1. Iain Fletcher - Search Technologies. Data Quality, the Missing Ingredient for Enterprise Search
The essential problem introduced in the talk was the poor data leads to poor search and dissatisfaction on the part of the users in the service they get from the deployed system. Problems increase with time, search administrators need to constantly update their systems to cope with growth in data. Failure to tackle these problems leads to increasing users dissatisfaction - evidence shows that half the time or less, users do not get what they want. Relevance ranking has come along way over the years, however many ranking algorithms need to be tuned to the collection they retrieve on, optimizing on constants such as B and k1 in the BM25 matching function. I've done some of this type of work myself, and had some success at the Web Track @ TREC.
A possible solutions is auto-personalisation, however Iain suggested that this may not work well, and there is evidence for this in the academic literature.
Iain stated the search engines tend to rely on meta-data, and he gave the example of Google who rely on well written pages from which meta-data can be extracted. Thus classification using the meta-data extracted can narrow down the search for the user providing the user with some ability to improve their search result (as always with search, this must depend on the user's ASK). When writing web pages to be retrieved it is best to remove non-relevant text from page to increase the chances of the page being retrieved - this is the process of 'cleaning' the data. An example would be to have a bio of an author on every page of their website - this would impact on search negatively. A process of normalization can be used to ensure that relevant text is put together on the same page, increasing the chance of better search results.

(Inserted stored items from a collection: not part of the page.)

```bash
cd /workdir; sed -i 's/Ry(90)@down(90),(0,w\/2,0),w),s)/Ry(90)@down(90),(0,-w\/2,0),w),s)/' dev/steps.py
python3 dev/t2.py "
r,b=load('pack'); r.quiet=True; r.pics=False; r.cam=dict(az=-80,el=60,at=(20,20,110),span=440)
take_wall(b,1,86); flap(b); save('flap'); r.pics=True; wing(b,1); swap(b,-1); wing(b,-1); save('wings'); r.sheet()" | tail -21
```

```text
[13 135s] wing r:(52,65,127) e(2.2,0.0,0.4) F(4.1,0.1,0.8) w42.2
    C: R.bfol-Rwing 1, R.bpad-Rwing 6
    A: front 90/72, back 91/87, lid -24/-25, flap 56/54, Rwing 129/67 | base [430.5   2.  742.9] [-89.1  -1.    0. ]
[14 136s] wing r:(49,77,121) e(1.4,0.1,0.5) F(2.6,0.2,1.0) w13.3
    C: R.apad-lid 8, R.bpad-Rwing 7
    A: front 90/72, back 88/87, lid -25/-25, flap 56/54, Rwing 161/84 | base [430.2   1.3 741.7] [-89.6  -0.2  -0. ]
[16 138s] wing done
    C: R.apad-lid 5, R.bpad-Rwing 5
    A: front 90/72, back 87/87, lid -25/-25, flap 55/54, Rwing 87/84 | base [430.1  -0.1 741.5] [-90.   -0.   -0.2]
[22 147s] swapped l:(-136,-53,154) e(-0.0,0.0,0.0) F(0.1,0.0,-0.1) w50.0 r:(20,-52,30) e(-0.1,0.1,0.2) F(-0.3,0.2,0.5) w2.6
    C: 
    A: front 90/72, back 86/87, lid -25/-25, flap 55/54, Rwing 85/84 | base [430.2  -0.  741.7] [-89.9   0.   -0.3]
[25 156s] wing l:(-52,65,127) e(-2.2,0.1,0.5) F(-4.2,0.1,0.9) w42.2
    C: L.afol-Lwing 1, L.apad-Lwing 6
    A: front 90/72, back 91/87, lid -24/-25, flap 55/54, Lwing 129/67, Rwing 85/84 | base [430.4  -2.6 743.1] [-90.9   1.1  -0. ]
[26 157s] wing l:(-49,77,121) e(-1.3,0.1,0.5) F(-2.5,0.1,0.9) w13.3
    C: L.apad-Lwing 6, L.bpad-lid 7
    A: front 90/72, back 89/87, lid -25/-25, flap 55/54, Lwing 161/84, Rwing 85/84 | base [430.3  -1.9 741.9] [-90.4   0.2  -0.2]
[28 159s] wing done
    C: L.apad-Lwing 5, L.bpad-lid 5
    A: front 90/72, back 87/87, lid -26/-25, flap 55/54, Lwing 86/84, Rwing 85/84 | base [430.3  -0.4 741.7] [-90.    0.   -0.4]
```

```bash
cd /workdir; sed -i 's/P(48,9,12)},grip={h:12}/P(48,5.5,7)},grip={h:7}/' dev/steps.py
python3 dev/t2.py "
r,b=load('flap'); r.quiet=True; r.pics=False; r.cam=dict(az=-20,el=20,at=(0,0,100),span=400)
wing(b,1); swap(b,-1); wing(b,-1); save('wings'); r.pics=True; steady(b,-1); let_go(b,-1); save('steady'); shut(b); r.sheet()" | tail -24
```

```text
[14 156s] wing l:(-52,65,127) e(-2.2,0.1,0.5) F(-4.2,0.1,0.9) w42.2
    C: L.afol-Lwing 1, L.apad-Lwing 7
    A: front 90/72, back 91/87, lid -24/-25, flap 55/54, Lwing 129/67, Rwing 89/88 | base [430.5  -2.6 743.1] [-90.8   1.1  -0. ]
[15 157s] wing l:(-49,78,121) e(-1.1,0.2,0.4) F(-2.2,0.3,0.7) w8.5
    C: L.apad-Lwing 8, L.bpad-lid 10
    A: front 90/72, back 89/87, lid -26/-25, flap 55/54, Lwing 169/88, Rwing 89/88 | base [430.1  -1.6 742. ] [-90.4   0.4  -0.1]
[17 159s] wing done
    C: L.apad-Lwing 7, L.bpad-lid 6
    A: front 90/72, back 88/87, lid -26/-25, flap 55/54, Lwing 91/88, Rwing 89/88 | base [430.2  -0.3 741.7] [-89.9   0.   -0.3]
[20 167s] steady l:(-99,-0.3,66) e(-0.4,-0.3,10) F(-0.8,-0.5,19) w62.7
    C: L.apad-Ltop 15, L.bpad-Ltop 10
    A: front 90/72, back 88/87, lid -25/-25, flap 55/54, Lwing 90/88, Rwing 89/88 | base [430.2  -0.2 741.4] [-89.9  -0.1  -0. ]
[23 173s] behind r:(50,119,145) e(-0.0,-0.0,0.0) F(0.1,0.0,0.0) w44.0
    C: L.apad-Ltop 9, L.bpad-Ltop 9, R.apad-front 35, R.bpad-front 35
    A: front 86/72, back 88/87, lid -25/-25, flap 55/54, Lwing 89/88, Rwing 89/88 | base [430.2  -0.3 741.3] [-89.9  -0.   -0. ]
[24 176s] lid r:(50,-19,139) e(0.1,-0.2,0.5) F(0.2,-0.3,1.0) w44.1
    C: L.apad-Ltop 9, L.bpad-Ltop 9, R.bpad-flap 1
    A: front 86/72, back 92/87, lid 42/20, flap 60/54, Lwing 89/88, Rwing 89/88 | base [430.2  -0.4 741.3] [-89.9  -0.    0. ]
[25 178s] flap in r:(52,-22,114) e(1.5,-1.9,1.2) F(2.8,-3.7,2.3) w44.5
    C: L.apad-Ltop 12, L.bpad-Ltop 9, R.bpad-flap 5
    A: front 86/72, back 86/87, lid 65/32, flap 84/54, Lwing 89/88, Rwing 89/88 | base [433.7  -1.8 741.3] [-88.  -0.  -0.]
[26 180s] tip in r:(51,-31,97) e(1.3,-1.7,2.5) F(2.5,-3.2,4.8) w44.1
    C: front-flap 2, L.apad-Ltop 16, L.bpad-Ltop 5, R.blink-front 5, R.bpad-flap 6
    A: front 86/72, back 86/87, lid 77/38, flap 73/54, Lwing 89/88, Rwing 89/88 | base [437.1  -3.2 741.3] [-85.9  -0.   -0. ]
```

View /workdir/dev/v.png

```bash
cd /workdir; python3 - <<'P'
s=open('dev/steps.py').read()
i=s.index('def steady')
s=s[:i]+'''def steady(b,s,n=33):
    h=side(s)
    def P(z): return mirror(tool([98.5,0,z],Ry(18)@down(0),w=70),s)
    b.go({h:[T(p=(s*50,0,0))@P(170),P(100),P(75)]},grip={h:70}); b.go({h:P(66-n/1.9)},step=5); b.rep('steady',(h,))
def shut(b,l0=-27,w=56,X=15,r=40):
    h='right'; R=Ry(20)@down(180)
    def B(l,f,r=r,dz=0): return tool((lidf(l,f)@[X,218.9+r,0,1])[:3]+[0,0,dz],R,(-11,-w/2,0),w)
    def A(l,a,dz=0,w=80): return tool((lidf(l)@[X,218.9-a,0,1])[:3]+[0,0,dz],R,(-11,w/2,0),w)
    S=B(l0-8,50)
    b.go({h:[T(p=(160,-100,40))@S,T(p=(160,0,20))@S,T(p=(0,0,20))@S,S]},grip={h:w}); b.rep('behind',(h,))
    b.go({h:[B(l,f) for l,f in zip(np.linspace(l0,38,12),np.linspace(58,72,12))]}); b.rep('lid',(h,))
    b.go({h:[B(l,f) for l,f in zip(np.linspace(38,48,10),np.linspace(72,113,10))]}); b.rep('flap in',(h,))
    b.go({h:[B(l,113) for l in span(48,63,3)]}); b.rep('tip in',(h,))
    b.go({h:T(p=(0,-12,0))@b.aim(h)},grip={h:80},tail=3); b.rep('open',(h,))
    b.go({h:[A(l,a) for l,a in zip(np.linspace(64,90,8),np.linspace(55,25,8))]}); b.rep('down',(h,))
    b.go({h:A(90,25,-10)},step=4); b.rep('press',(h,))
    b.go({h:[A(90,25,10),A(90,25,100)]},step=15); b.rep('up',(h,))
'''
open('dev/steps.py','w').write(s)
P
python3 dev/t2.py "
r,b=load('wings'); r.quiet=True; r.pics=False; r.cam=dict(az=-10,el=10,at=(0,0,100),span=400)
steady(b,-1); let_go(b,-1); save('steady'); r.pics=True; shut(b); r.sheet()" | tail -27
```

Iain then talked about complexity management, which can be a real problem in search. He advocated the use of TQM (Total Quality Management) for search, using a black box method to find problems. Optimizing on one variable is problematic, as one does not know the effect of doing this on other variables - a holistic approach needs to be done if this is going to work in any sensible way. I myself used a brute force approach to optimizing tuning constants on the BM25 matching function, but you could think of using machine learning to do this - Microsoft have used Gradient Descent techniques for this kind of work (I can dig up the reference on request).
Iain concluded with a number of suggestions as follows:
- Data needs be thought about properly. Focus needs to be on the data, rather than the search engine.
- A formal model of data is required, and a data model design is needed. In the discusion later, it appears that in my circumstances no formal document is available to provide this information or the requirements for search. Transparency is a very important factor.
- A process to keep search working is essential, and adapt to changes in the data, as it grows with time. Otherwise the search will break!
2. Charlie Hull - Flax Search. Just the Job - Employing Solr for Recruitment Search
Charlie gave an interesting talk on the practical application of search technologies to a real world case study, in this case Reed Recruitment. Reed recruitment has significant data problems with 3 million job seekers in their database, and around 300 end users dispersed throughout 350 offices the UK. Their search before the new system was implemented on a transactional system using Oracle, the relational database system.
To say the oracle search was clunky would be something of an understatement. The user had 20/30 fields to choose from, and had to wait a significant length of time for the results as 100's of millions of database records were processed. Data was held on salaries etc as well as unstructured information such as CV's and job specifications. Oracle is fine for data, but very poor for unstructured data IMHO.
In order to create the new search, data had to be extracted from Oracle and transformed to a format which could be used by a search engine such as Solr. Based on XML two processes are defined:
- Indexer: extract and process the data from Oracle.
- Config: builds and verifies the data for the search engine.
Charlie describe the process using a diagram, which I don't have but was illuminating and helped understanding (I won't try and replicate it here, my drawing skills are rubbish!). Reed did the interface part of the projects, as they know their users well.
Overall I found this a very useful case study of applying open source software to real world problems. Later on in the discussion, there was an interesting interaction on using open source vs. propriety software. Largely this is due to policy according to Iain Fletcher, which invariably means Microsoft. I was reminded of the old adage "nobody ever go sacked for buying IBM", these days its "nobody ever go sacked for buying Microsoft"!
The search is now live and working well - Reed are satisfied with it. On interesting fact that emerged was that there is considerable resistance from users who have got used to using the old system. This is normal, and reminds me that the only reason Dialog is around is because information scientists using it demand access to a command line interface (power users who want to retain control of their world, and prevent disintermediation). These problems to not appear to occur with new members of staff, not yet initiated into the ways of the old system.